Why the X Prize is Important

They did it. Burt Rutan’s Scaled Composite’s SpaceShipOne made a successful first Ansari X Prize rocketing to 100 miles and the limit of space before returning safely to earth.

Like the 1919 Orteig prize which spurred Lindbergh to attempt the first transatlantic crossing in the Spirit of St.Louis, the Ansari X Prize has managed to do what superpowers have failed to do: open space.

I think the X Prize competition is important, but not for the reason most people think I do (my father being an aeronautical technician, my brother an airplane mechanic, and my mom a trekkie). I honestly think the benefits to science and industry will be minuscule to the changes I hope it creates in our ideas about ourselves.

The first is that individuals coming together can accomplish incredible, amazing things and that not even space is beyond our grasp. You too can perform miracles.

Secondly, looking back from space, seeing our little blue-green planet in an ocean of infinite black; the realization that we are one earth, all one people and that the things that divide us are nothing compared to that which makes us all equal.

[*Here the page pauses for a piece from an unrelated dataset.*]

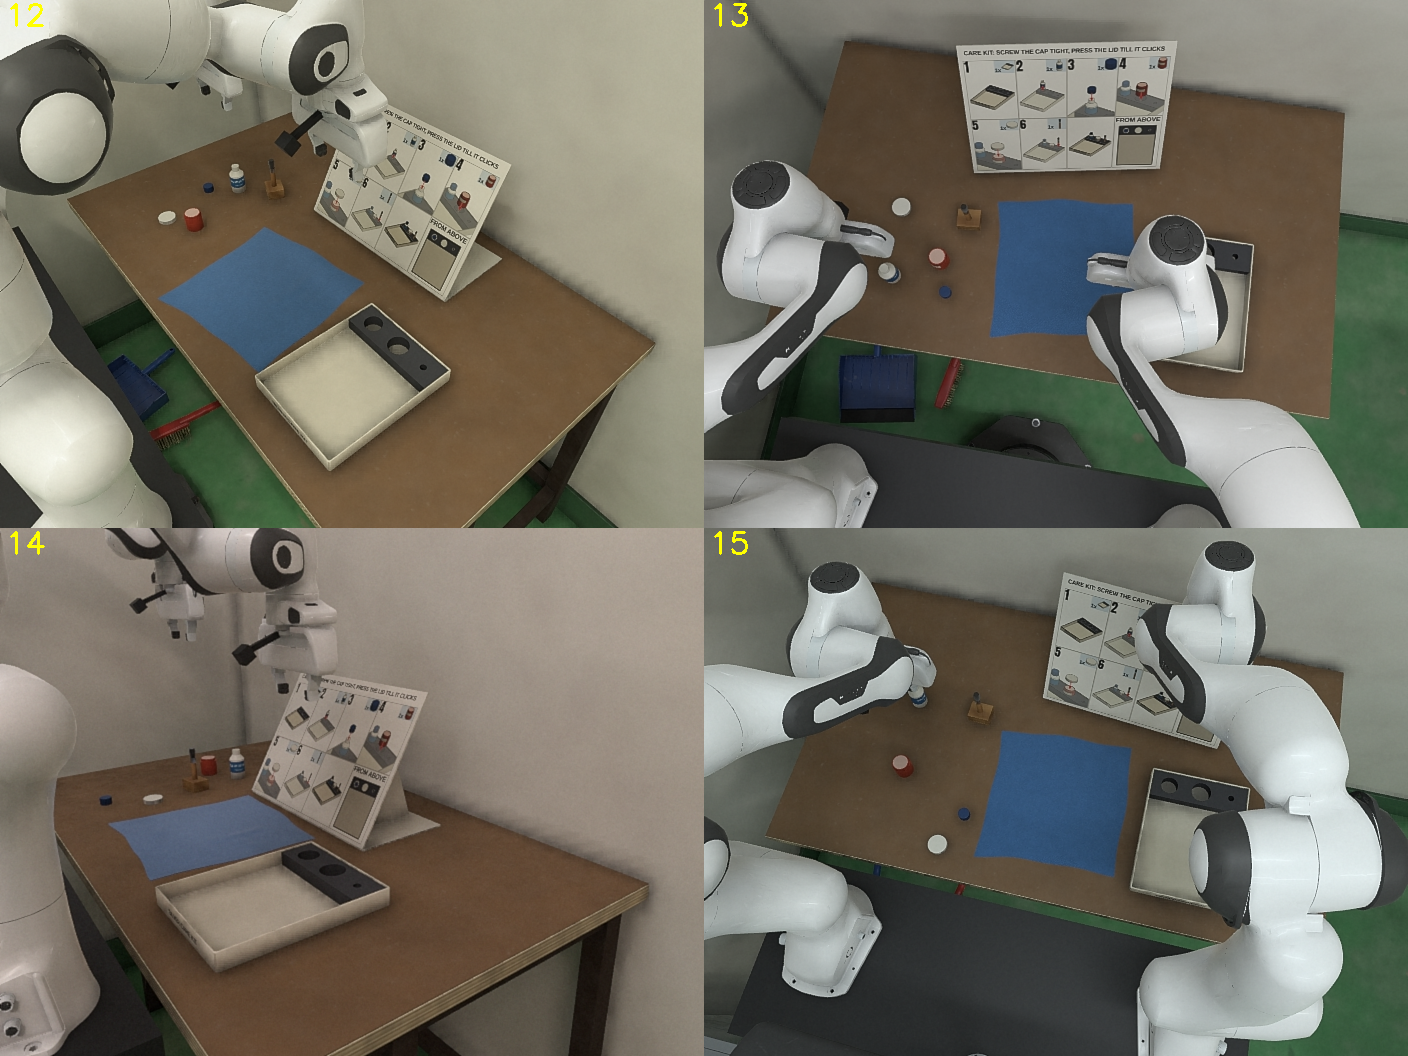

We are all explorers. It is our nature. And any initiative, public or private, which encourages us to discover our potential as humanity and inspire individuals to do the same personally is a great thing.

I was just in DC at the National Air and Space Museum. The Wright flyer, the Spirit of St. Louis and Chuck Yeager’s sound barrier breaking X-1 are there. Awe-inspiring accomplishments we take for granted today even as we are jetting over continents and across oceans. And alongside these, the pride of the American space program. I’m hoping when I go back to the museum again, SpaceShipOne is there as well.